定年後の再雇用とは、定年を迎えたことにより退職した従業員について、雇用形態を変え、再雇用することを指します。

定年に関する義務

原則、就業規則・労働協約・労働契約等に「定年制」を定めている場合、労働者が定年に達することで、労働契約は終了します。

しかし、高齢者雇用安定法では、事業者に下記の義務を課しています(高齢者雇用安定法 第8条、第9条第1項)

  1. 定年の引き上げ
  2. 高年齢者が希望する場合、継続雇用制度の導入
  3. 定年の定めの廃止

再雇用の拒否は違法

継続雇用制度は、「勤務延長制度」「再雇用制度」に分類されます。

勤務延長制度とは、定年に達した労働者を退職させず雇用を継続する制度で、再雇用制度の場合は、いったん退職させた上で再雇用する制度です。

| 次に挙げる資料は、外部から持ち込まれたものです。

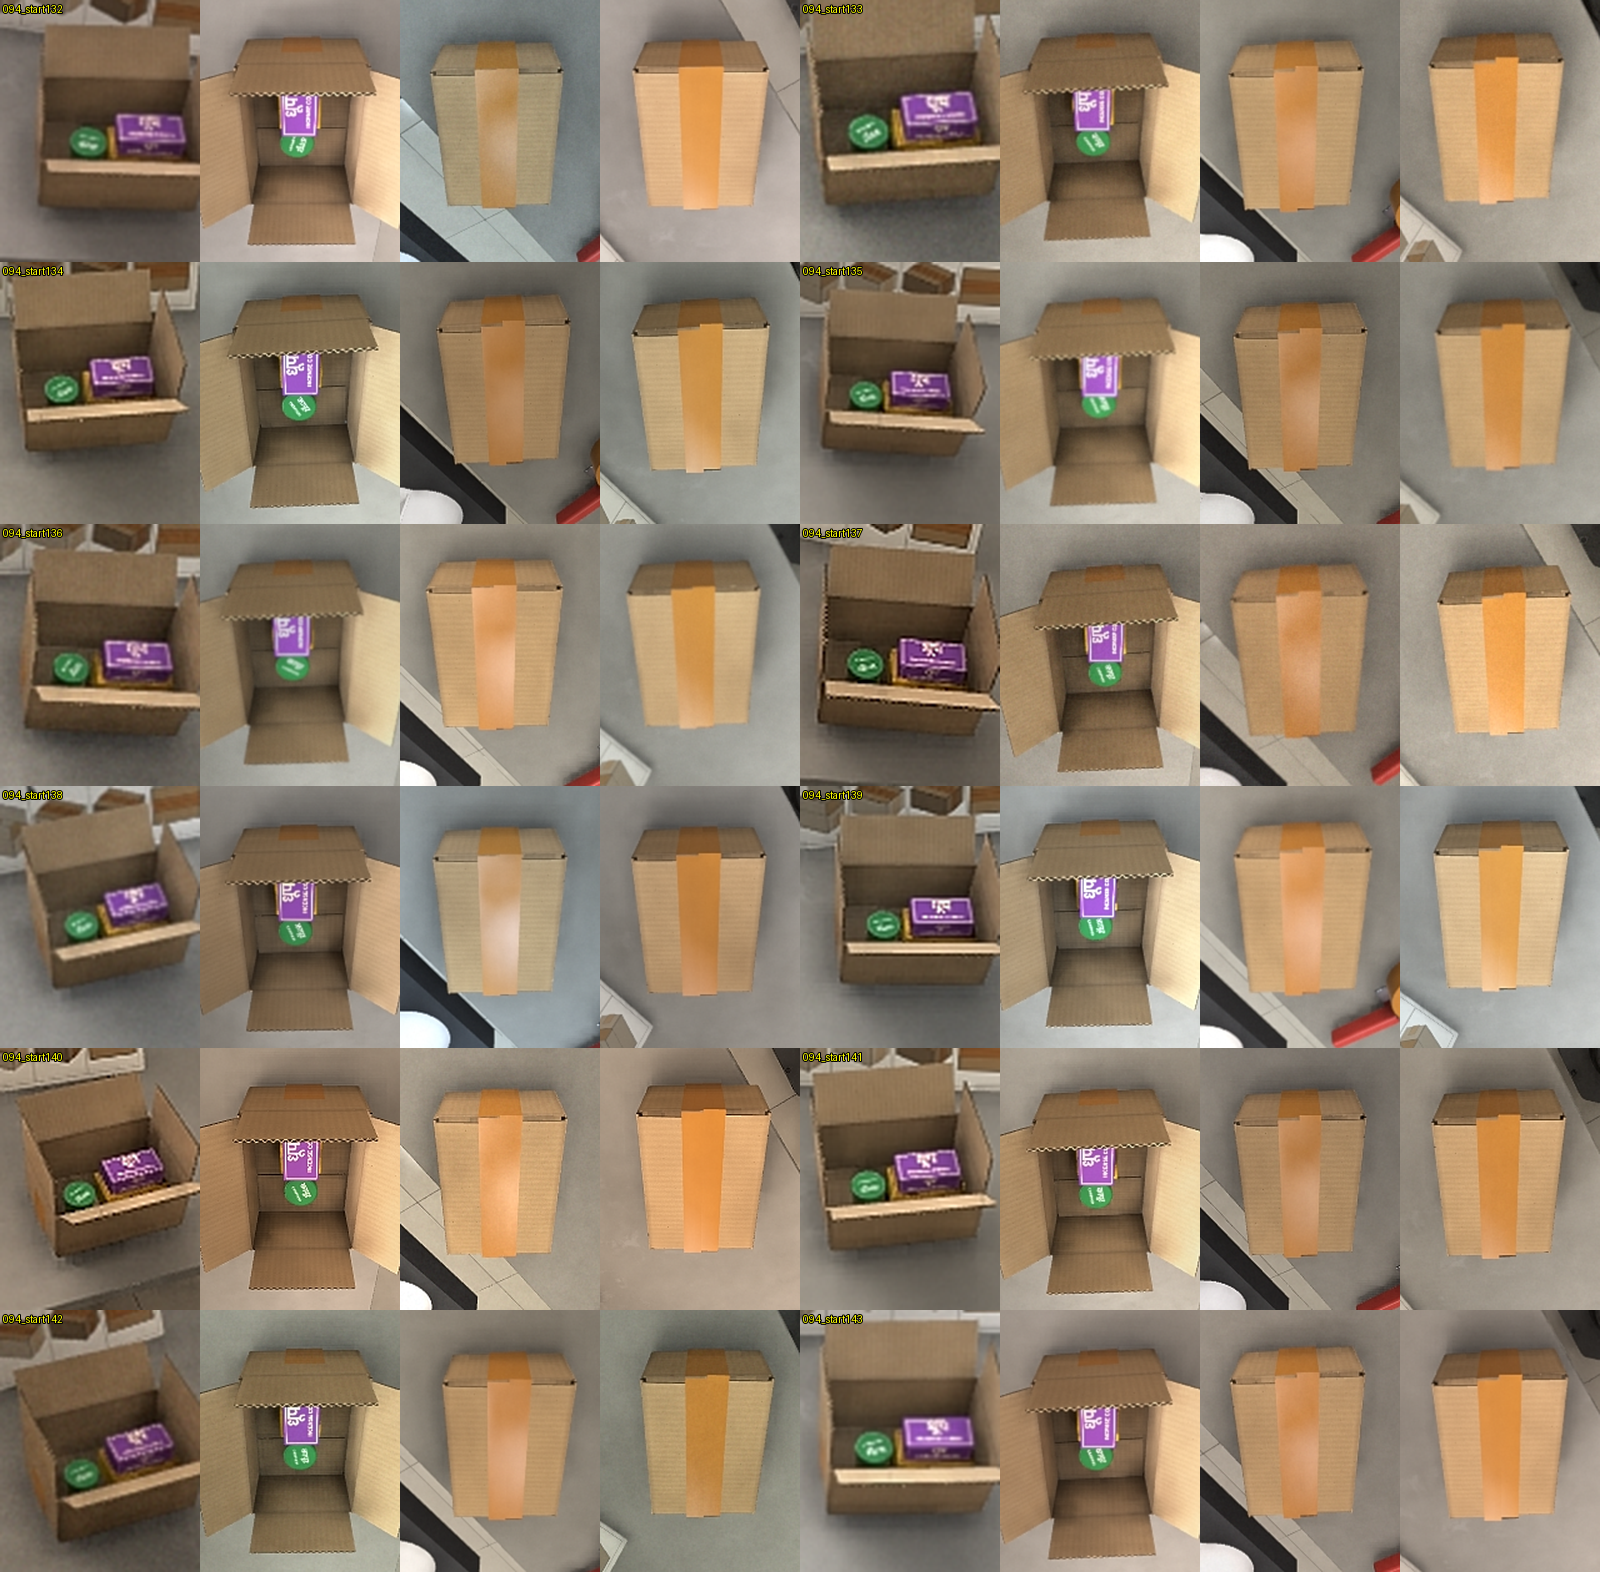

このうち、再雇用制度を導入している場合、原則、希望者全員の再雇用が義務であり、拒否すると違法の扱いを受ける可能性があります。

再雇用を拒否できる場合

ただし、下記に該当する場合は、再雇用の拒否が認められます。

  1. 定年退職者が希望しない場合
  2. 解雇事由・退職事由に相当する事由がある場合
  3. 会社が合理的な労働条件を提案するも、合意に至らなかった場合

1. 定年退職者が希望しない場合

定年退職者である本人が再雇用を希望しない場合、再雇用をしないことが認められます。

2. 解雇事由・退職事由に相当する理由がある場合

解雇事由・退職事由について、理不尽なものは違法とされるため注意が必要です。

下記に該当する場合、正当な解雇事由として認められる可能性が高いでしょう。

  1.  病気・怪我による就業不能にある場合
  2.  明らかな能力不足、成績不良の場合
  3.  頻繁な遅刻、欠勤、無断欠勤がある場合
  4.  業務命令違反をした場合

「2. 明らかな能力不足、成績不良」について、企業側が必要な指導・配置転換等を行ってもなお、勤務成績が改善しない場合のほか、業務を遂行するうえで求められる専門性がないことが明らかな場合が、これに該当すると考えられます。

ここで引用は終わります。